You can have a look into HTML Imports.

Option 1: In the simplest case you can do it like that:

index.html (or any other page):

<!DOCTYPE html>
<html>
<head>
    <link rel="import" href="nav.html">
</head>
<body>
    My Page
    <script>
        var link = document.querySelector('link[rel="import"]');
        var nav = link.import.querySelector('nav');
        document.body.appendChild(nav.cloneNode(true));
    </script>
</body>
</html>

nav.html:

<nav>
    <ul>
        <li>link 1</li>
        <li>link 2</li>
        <li>link 3</li>
    </ul>
</nav>

More information at: http://www.html5rocks.com/en/tutorials/webcomponents/imports/

Option 2: Make full usage of the Web Components API and use stuff like your own HTML element, then the usage in all your files gets even easier (although the nav.html gets a little bit more complex).
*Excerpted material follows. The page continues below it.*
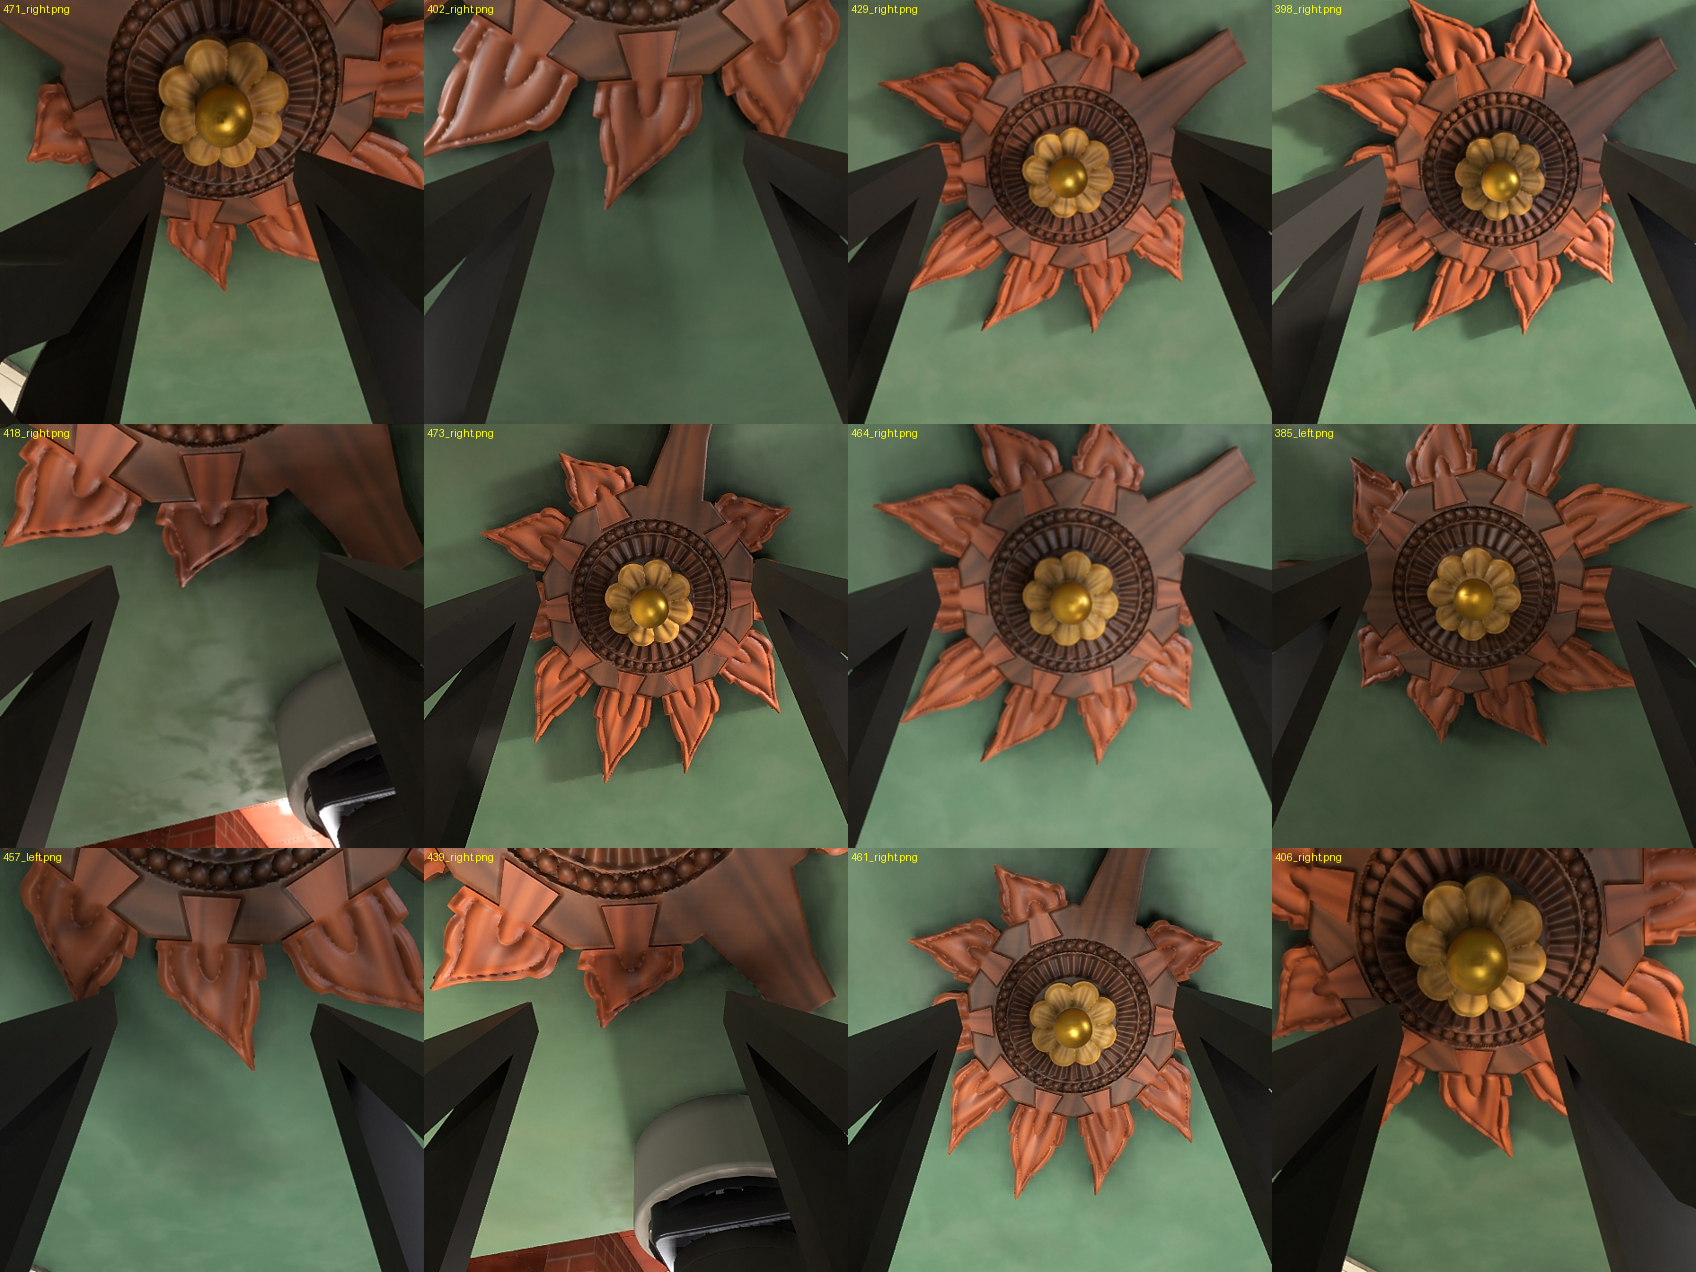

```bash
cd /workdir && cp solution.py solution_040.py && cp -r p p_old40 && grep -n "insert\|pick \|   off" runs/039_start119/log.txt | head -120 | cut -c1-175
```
index.html (or any other page):

<!DOCTYPE html>
<html>
<head>
    <link rel="import" href="nav.html">
</head>
<body>
    My Page
    <my-nav></my-nav>
</body>
</html>

nav.html

<nav>
    <ul>
        <li>link 1</li>
        <li>link 2</li>
        <li>link 3</li>
    </ul>
</nav>
<script>
    var navProto = Object.create(HTMLElement.prototype);
    var navDoc = document.currentScript.ownerDocument;
    navProto.createdCallback = function() {
        var shadow = this.createShadowRoot();
        var nav = navDoc.querySelector('nav');
        var clone = document.importNode(nav, true);
        shadow.appendChild(clone);
    };
    document.registerElement('my-nav', { prototype: navProto });
</script>

EDIT: A mentionable downside of both solution is the browser support:

So mainly it's Chrome (including Android) and Opera which support these features. Unfortunately it's not possible to use HTML imports without a web server because of security settings of the browser. You will get a console error like that:

Imported resource from origin 'file://' has been blocked 
from loading by Cross-Origin Resource Sharing policy: 
Invalid response. Origin 'null' is therefore not allowed access.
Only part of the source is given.